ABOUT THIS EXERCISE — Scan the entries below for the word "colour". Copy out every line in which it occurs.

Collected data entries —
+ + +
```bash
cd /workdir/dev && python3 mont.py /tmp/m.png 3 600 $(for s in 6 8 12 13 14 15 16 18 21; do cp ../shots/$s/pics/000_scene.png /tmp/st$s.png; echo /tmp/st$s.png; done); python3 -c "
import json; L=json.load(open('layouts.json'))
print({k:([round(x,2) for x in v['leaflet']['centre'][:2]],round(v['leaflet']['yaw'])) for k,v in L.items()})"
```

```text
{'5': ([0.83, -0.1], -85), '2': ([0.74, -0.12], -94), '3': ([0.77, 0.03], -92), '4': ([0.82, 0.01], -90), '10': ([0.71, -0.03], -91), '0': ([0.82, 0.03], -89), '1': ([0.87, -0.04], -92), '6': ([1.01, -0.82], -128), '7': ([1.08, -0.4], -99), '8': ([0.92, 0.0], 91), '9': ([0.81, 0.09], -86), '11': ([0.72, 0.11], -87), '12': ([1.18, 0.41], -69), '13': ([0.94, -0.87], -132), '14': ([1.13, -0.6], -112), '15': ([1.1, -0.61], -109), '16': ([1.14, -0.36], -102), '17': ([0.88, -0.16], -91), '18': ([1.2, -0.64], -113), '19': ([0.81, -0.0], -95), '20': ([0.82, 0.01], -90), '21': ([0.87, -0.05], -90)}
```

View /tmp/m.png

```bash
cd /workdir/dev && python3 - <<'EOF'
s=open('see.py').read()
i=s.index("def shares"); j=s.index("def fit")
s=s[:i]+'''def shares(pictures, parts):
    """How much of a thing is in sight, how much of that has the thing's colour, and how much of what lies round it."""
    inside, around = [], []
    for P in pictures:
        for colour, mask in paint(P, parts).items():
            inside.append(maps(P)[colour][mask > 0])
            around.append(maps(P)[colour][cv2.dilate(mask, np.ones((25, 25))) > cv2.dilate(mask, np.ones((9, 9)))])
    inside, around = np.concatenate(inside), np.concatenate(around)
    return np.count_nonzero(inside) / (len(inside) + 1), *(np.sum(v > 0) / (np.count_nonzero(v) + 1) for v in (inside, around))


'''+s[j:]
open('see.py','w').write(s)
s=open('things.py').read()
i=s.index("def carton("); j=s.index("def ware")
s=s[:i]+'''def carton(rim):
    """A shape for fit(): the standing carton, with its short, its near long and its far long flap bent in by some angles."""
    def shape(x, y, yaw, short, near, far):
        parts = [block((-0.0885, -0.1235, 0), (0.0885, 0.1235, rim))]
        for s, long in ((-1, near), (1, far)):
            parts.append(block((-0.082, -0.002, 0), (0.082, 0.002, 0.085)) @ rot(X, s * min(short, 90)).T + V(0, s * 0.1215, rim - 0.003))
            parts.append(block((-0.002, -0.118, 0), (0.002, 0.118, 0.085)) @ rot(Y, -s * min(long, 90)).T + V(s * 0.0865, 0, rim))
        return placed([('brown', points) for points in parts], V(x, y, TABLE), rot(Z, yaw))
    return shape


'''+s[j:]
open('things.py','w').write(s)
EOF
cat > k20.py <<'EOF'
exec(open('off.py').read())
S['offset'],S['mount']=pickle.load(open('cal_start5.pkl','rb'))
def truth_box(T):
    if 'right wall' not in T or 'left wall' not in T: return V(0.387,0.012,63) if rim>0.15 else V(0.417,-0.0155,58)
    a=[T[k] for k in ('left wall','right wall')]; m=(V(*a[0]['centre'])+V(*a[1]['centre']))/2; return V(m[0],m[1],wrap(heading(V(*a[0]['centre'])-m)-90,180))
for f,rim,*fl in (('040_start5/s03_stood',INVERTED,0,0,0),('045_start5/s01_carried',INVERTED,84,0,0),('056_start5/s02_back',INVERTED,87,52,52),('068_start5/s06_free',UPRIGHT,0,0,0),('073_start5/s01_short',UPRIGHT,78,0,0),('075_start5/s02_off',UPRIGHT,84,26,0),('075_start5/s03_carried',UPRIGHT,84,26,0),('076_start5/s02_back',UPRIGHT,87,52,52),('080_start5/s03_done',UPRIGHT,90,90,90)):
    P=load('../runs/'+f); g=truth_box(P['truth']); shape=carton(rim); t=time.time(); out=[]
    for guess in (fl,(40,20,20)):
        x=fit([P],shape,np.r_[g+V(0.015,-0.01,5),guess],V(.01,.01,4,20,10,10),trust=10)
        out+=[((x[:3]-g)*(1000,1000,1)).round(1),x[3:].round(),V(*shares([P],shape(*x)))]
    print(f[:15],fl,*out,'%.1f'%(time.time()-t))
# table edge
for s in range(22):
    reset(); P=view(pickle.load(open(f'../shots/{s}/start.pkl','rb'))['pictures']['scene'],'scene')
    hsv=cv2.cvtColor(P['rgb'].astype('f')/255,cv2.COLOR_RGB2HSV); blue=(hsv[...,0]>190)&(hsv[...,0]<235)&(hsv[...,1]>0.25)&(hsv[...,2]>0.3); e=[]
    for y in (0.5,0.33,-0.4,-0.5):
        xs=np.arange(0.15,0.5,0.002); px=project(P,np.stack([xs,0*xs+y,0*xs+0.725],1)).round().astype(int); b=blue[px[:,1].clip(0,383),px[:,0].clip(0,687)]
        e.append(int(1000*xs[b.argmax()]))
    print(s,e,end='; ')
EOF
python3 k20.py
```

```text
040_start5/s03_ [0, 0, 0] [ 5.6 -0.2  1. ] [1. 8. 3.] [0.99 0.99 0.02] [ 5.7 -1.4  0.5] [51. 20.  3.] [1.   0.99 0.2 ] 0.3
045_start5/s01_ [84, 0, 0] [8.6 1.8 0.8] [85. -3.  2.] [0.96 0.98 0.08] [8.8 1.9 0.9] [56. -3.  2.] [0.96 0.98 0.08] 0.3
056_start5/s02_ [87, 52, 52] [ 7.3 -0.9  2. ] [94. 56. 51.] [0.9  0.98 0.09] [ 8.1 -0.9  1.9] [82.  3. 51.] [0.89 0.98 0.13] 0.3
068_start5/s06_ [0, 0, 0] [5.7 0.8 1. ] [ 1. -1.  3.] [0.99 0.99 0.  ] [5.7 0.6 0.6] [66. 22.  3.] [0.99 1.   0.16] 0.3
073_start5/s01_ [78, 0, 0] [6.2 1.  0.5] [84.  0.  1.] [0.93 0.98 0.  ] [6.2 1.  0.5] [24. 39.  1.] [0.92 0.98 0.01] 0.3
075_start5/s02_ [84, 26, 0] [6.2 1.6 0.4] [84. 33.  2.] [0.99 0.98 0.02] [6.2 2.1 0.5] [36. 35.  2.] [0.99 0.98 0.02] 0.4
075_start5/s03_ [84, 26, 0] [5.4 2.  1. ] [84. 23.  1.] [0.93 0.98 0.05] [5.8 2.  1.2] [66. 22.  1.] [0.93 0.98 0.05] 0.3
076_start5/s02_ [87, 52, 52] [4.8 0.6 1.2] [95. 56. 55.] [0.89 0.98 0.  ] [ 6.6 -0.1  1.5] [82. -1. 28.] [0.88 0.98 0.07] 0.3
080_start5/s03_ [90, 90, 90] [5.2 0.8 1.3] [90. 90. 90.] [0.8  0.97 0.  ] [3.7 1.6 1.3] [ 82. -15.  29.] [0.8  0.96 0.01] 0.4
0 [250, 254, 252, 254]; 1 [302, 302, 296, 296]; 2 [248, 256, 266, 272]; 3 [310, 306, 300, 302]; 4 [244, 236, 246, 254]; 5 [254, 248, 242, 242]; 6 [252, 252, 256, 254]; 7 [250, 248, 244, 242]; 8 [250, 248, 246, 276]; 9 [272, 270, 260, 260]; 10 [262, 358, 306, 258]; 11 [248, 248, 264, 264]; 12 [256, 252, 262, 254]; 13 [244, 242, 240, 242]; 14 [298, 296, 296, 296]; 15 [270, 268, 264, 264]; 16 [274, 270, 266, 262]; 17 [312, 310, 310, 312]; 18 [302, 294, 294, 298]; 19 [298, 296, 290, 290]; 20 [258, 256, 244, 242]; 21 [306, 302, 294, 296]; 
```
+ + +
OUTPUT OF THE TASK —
    """How much of a thing is in sight, how much of that has the thing's colour, and how much of what lies round it."""
        for colour, mask in paint(P, parts).items():
            inside.append(maps(P)[colour][mask > 0])
            around.append(maps(P)[colour][cv2.dilate(mask, np.ones((25, 25))) > cv2.dilate(mask, np.ones((9, 9)))])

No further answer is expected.